In this final installment of my series of articles about alcohol levels in Zinfandel, we hear from two gentlemen who are on the forefront of preserving some of California great old vineyards.
Morgan Twain-Peterson of Bedrock Wine Co. (www.bedrockwineco.com) grew up with Zinfandel – literally. His father is Joel Peterson, founder of Ravenswood Winery and, according to the Bedrock website, Morgan started making wine at the age of five! Now he makes outstanding Zinfandels, Syrahs and other wines under his own Bedrock label. I posed my question to Morgan and this is what he had to say:
“Given the uneven cluster morphology of Zinfandel, with a tendency to ripen unevenly, there is a tendency for Zinfandel to be higher in alcohol than other varieties out there. That said, there are a couple factors influencing wine balance.
1) There is a HUGE difference in flavor profile between picking at 24.5 brix and soaking to 26 and getting 15%-15.5% alcohol and picking at 29, soaking to 33, and watering back to 26 to get the same level of alcohol. Unfortunately the latter practice is, by far, the most common practice. At Bedrock we tend to be very early pickers by industry standards, sometimes 2-3 weeks before other wineries, and we regularly flirt with 15% alcohol.

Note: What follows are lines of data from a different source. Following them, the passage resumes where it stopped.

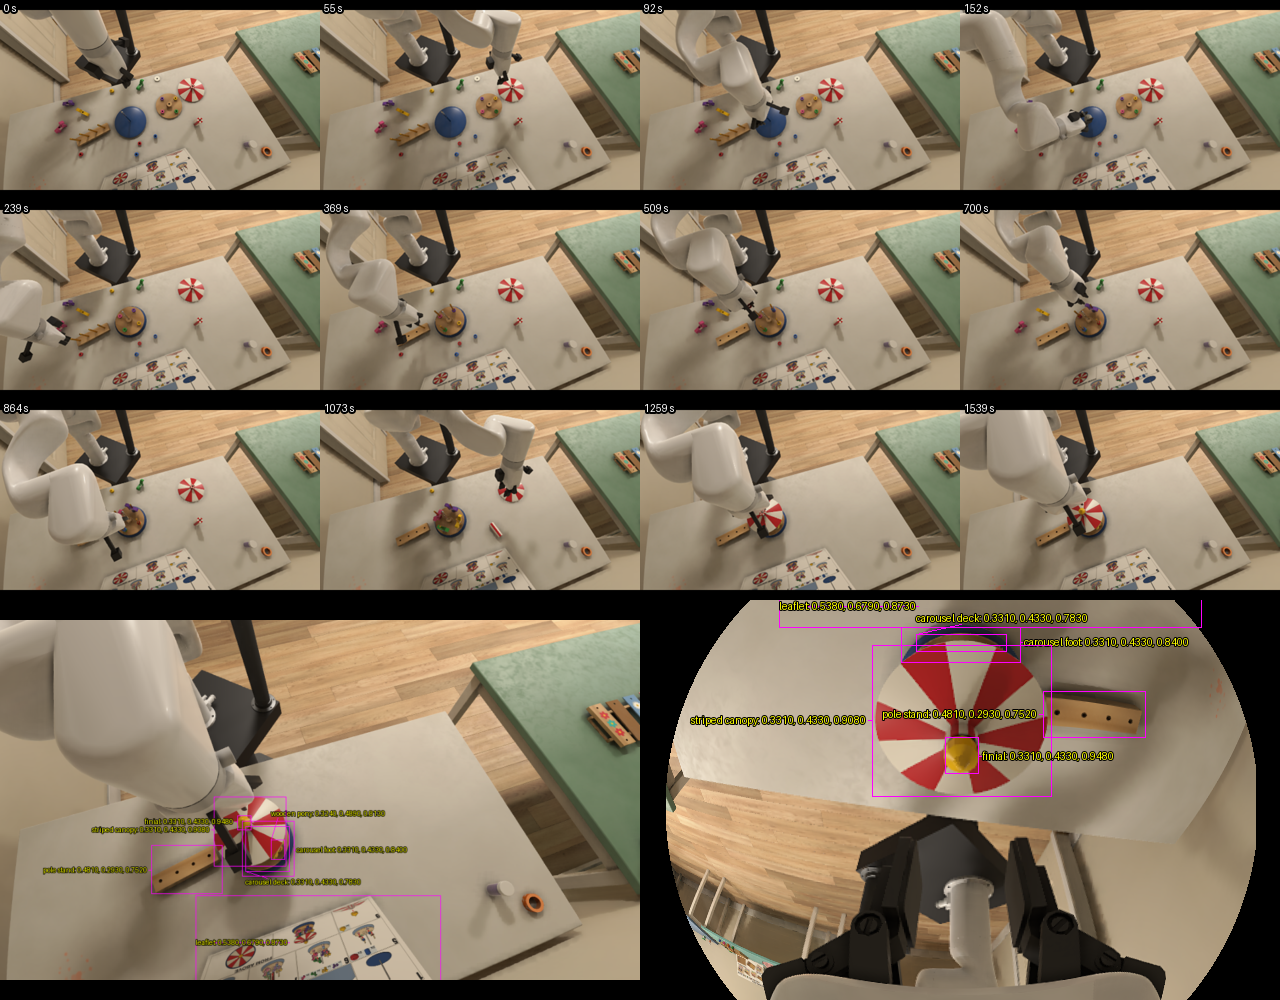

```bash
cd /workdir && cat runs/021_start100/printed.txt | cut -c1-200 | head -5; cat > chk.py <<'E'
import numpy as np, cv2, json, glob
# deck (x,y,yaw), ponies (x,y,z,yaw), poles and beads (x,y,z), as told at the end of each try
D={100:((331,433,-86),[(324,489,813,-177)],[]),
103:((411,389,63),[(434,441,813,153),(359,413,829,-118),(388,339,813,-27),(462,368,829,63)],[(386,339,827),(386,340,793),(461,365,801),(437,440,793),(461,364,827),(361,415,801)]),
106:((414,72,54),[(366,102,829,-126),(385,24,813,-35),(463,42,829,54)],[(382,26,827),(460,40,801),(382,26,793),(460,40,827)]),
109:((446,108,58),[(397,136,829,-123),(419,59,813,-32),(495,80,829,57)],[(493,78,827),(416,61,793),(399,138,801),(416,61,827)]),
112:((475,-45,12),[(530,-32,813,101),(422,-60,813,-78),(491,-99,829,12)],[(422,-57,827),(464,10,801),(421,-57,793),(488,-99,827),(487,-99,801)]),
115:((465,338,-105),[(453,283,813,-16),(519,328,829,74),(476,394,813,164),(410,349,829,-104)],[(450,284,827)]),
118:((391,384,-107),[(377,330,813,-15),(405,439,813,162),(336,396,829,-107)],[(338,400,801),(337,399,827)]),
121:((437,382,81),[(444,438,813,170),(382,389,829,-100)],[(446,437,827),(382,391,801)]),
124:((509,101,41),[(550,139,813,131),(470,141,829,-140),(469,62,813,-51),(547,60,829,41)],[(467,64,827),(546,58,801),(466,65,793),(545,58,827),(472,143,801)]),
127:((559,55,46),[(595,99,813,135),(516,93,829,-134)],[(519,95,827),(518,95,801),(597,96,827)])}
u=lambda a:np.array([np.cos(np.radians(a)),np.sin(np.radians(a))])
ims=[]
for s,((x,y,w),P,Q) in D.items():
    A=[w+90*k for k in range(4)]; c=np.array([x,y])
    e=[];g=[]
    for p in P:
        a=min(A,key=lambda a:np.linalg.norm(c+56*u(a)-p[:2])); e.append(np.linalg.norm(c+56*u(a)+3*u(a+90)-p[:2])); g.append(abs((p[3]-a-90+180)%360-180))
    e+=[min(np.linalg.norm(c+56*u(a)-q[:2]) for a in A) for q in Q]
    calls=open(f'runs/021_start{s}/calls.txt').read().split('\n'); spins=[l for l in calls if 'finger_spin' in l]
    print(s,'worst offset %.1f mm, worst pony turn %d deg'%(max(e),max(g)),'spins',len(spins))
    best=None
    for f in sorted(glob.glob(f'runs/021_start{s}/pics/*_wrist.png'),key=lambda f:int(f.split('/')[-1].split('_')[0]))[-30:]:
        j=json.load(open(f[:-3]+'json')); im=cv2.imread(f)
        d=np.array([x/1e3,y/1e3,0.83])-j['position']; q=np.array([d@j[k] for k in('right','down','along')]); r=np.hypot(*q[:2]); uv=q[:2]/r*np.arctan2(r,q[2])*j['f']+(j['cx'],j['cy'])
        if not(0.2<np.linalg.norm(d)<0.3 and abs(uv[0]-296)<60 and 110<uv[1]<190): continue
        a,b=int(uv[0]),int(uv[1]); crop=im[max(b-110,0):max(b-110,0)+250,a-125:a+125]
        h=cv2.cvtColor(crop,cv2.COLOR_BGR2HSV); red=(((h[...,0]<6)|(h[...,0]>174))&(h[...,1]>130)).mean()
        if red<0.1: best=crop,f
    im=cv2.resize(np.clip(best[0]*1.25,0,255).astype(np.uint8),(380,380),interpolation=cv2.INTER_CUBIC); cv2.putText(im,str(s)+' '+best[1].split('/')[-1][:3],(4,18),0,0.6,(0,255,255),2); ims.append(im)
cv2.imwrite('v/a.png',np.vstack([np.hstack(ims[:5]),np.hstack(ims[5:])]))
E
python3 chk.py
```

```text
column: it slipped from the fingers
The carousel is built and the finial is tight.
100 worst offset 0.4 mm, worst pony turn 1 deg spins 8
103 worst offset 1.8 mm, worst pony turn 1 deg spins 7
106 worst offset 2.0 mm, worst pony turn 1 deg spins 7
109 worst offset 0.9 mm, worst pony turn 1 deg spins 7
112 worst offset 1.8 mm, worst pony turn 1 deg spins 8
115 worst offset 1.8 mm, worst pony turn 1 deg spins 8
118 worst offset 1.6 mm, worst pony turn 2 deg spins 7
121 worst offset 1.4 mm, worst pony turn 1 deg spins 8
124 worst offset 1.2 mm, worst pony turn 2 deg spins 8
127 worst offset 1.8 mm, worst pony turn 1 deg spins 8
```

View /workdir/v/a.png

2) Site, vine age, and vineyard practice is incredibly important. Old vines that are dry-farmed or minimally irrigated tend to have earlier flavor development, which allows me to pick at lower sugar levels. This is not to say that others don’t pick late in the same vineyards as SOP. Vigorous vines, heavily irrigated vines, over-cropped vines all delay flavor development. In this situation the winemaker’s hand is forced and usually one must pick later to get the needed flavor development while praying the canopy holds up. That said, and it might be extreme, but if you have to pick at high brix to get flavor development you are probably growing the wrong variety, have an unsuitable site, or need to rethink farming practices.
3) I certainly think you can find balance in wines at higher alcohol. Turley, Biale, and Carlisle all play this out. However, it is a tricky tight-rope to walk.”
Mike Officer of Carlisle Winery (www.carlislewinery.com) has been making some of the best Zinfandels in California since the winery’s inaugural 1998 vintage. Long a proponent of saving the great old vine plantings, his single-vineyard bottlings are almost impossible to find unless you are on his mailing list. Mike’s response to my question:
“As a variety, Zinfandel seems to have a naturally higher sweet spot in terms of alcohol than many other varieties, likely due to Zinfandel’s differential ripening. Do some wines exceed that sweet spot? Sure, but that sin is not unique to Zinfandel. Frankly, I think way too much attention is given to alcohol levels. If pH and TA were required on the label instead of alcohol, I suspect we’d all be talking about acidity. In the end, it’s about balance, about alcohol, acidity, and fruit coming together to compose a wine that is harmonious and seamless. That may mean 15% alcohol. It may mean 12% alcohol. Alcohol alone is not necessarily an indicator of balance. I’ve had hot, unbalanced low-alcohol wines and I’ve had hot, unbalanced high alcohol wines. And making the whole conversation even more complex is the fact that we all taste differently. One person’s idea of balance may be another person’s bitter and harsh or thin and acrid. There are many truths in wine. Consumers need to taste and explore to determine what their truth is.”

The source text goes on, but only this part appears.